Since a PLUS loan specifically helps graduate and professional students, lenders require a credit check. Therefore, you need excellent credit to qualify.
Parents, whether biological, step- or adoptive, make the payments on the loan while their child attends college.
After graduating or if you dropped out for some reason, you might want to consolidate several student loans. That way, you have one loan with lower interest and a longer repayment schedule.
Private lenders also have student loans. Typically, these have variable interest rates and flexible repayment options. The only caveat is that most borrowers need a cosigner.
As an undergraduate student, you can defer all your payments, go with interest-only payments, select full-principle and interest payments, or set your payments for as low as $25 a month.
For a lower interest rate, consider refinancing. While the federal government only refinances federal loans, private lenders refinance both federal and private loans.
Qualifying for a Student Loan
As with any type of loan, you have to meet the lender’s criteria for qualifying. For funding that comes from the federal government, you need a valid Social Security number, be a citizen or eligible non-citizen of the US, and for men you have to register with the Selective Service.

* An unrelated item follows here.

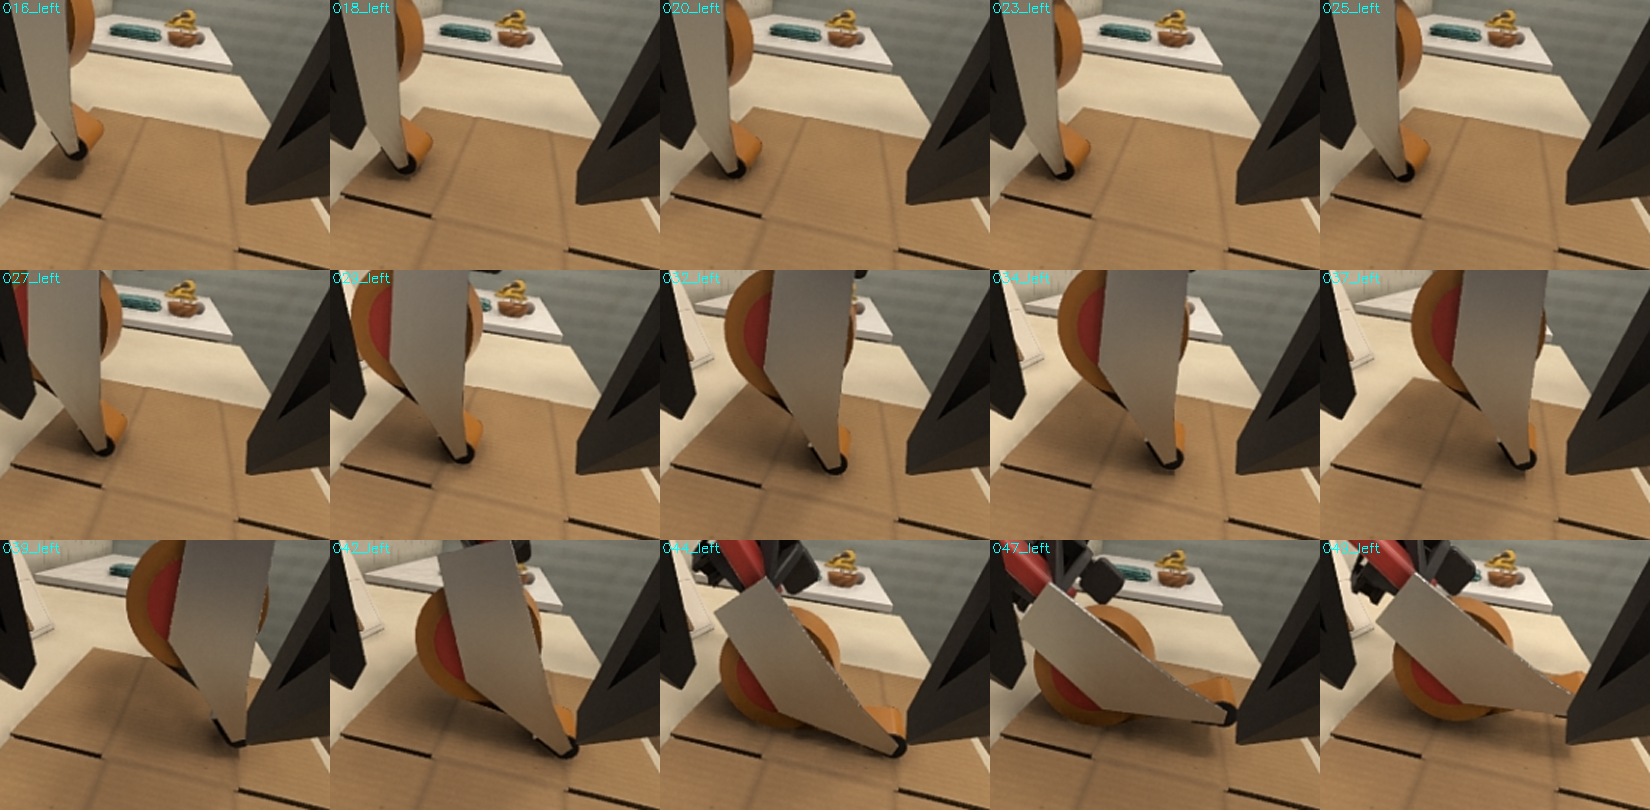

You’ll also need to have a high school diploma or something equivalent like a GED, enroll in an eligible college or university, attend school at least part-time, maintain a 2.0 GPA, have never defaulted on another federal loan or grant and complete the FAFSA.
If you don’t meet the requirements for receiving financial aid, you can go with an unsubsidized loan. Usually, that means having excellent credit and meeting the minimum income requirement. Of course, you can always have someone with excellent credit cosign on a loan.
The last thing you want after college is to be paying off your student loan well into your 30s. You need to shop around and find a loan at a rate that’s affordable. A company like OppLoans will help you find the perfect student loan.
Paying Off a Student Loan
Just because the federal government or a private lender gives you between 10 and 15 years to repay a student loan doesn’t mean you should wait. After securing gainful employment, you’d want to start making the payments. That way, you get ahead of the process. However, if it takes you a few years to find a lucrative job, you have a safety net.